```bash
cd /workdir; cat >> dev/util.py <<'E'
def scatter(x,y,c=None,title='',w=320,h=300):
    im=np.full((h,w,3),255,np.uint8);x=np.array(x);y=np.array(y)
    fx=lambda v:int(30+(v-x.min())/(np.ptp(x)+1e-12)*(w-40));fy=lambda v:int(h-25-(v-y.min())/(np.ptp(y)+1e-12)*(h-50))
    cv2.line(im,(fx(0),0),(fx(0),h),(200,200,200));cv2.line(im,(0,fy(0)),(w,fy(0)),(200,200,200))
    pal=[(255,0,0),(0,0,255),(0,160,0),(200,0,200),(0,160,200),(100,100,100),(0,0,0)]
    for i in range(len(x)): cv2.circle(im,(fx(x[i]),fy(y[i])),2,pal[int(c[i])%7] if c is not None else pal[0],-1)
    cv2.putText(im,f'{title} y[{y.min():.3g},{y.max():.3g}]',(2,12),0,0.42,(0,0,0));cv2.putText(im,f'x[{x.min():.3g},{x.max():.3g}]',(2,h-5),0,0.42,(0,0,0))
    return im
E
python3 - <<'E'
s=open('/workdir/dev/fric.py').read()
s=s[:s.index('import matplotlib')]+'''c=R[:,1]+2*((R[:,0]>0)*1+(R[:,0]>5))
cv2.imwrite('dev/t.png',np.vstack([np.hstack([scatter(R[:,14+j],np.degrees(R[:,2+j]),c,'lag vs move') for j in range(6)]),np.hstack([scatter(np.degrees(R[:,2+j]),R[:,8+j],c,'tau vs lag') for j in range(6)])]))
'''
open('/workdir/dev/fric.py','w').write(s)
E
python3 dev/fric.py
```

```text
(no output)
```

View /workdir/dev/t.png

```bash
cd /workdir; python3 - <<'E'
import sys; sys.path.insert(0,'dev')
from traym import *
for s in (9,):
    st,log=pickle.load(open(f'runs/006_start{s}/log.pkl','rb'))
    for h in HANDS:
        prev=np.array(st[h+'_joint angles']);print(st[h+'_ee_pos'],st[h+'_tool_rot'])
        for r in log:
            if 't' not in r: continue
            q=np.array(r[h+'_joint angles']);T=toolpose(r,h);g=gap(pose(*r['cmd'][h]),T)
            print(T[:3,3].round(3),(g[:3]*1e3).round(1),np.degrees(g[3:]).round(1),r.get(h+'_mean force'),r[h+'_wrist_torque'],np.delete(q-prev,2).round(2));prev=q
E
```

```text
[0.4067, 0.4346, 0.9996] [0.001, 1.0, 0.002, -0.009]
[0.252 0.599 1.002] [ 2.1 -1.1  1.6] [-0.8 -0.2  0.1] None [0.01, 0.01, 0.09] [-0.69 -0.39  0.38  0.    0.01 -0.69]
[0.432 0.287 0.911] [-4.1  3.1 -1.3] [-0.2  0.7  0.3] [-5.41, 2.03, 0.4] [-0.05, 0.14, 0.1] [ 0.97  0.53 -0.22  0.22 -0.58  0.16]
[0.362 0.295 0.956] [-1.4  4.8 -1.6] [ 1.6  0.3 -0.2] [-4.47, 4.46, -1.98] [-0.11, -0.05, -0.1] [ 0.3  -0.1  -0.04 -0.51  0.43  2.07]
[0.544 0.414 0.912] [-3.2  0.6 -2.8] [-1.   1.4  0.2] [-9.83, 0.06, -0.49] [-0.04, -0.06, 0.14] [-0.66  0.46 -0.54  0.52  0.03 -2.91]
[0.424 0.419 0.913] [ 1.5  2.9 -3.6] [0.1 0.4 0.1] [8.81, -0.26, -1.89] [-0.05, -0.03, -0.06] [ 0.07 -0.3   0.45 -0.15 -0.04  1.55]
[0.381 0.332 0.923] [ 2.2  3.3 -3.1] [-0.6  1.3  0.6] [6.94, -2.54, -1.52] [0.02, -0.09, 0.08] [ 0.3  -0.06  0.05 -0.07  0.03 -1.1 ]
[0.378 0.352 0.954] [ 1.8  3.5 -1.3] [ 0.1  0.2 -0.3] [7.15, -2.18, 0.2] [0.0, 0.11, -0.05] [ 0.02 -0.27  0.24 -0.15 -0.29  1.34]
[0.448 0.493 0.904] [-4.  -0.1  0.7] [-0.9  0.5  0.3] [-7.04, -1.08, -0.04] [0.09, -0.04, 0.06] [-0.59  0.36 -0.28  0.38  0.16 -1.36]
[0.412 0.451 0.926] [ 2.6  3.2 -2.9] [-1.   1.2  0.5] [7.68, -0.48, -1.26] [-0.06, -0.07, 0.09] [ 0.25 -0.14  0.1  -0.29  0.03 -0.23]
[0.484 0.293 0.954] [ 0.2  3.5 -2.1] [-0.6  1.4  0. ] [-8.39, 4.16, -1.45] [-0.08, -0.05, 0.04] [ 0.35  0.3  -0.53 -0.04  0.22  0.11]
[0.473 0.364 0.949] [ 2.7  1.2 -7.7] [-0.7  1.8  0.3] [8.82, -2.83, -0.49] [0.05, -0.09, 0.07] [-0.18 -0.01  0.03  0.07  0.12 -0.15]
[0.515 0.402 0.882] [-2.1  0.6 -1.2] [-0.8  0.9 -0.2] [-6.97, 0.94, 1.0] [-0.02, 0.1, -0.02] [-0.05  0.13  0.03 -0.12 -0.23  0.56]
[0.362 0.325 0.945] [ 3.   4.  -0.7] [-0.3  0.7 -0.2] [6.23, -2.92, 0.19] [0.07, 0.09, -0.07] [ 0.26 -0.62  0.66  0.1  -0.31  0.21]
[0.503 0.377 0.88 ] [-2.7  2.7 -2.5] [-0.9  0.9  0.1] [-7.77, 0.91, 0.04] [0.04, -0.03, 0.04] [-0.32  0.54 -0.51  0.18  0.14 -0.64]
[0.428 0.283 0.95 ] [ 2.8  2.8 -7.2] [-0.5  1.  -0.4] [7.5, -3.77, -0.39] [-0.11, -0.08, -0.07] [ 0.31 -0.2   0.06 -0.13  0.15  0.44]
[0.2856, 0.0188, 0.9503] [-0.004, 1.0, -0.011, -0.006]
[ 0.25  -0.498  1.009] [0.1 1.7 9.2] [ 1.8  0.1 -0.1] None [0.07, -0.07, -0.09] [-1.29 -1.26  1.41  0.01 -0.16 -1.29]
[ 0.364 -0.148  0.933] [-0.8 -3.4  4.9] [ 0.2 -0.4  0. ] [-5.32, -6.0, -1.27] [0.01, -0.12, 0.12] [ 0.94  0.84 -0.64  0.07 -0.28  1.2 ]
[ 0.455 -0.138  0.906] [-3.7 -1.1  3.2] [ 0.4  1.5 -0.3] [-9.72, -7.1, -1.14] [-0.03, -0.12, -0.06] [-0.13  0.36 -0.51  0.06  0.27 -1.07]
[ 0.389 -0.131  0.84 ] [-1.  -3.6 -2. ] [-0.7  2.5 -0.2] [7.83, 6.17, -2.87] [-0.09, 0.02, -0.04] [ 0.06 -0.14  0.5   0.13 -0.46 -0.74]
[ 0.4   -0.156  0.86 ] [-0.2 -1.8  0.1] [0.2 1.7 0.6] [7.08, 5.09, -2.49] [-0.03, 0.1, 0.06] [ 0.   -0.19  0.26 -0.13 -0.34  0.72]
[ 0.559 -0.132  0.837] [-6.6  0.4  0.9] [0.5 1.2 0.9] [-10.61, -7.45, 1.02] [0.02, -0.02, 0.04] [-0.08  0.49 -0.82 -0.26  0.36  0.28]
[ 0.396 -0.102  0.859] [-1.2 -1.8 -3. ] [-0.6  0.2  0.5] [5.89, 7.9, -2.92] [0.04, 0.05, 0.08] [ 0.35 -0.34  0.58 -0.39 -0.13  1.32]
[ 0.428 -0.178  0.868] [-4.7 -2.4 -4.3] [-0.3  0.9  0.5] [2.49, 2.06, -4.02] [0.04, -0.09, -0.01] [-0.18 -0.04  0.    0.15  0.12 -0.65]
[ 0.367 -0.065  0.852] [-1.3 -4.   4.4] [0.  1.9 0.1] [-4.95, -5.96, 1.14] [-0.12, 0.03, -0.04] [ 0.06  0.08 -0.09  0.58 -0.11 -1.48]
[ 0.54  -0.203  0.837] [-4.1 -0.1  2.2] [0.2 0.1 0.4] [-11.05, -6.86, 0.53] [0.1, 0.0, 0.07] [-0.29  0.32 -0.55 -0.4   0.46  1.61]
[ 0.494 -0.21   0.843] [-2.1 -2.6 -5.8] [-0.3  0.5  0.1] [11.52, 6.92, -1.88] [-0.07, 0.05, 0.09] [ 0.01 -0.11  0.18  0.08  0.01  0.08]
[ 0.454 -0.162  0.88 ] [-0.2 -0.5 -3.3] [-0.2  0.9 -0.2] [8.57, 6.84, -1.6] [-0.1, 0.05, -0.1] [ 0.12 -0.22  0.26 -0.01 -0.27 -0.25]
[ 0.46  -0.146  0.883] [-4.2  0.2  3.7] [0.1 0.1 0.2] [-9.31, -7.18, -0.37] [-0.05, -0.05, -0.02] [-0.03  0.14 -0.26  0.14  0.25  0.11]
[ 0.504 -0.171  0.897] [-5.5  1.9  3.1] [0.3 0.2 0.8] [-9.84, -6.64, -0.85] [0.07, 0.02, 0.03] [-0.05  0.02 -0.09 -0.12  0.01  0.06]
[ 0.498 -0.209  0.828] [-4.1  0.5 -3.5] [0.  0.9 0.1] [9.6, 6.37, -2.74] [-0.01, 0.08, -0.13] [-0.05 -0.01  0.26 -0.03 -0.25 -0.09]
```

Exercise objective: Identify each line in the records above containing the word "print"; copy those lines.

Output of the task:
        prev=np.array(st[h+'_joint angles']);print(st[h+'_ee_pos'],st[h+'_tool_rot'])
            print(T[:3,3].round(3),(g[:3]*1e3).round(1),np.degrees(g[3:]).round(1),r.get(h+'_mean force'),r[h+'_wrist_torque'],np.delete(q-prev,2).round(2));prev=q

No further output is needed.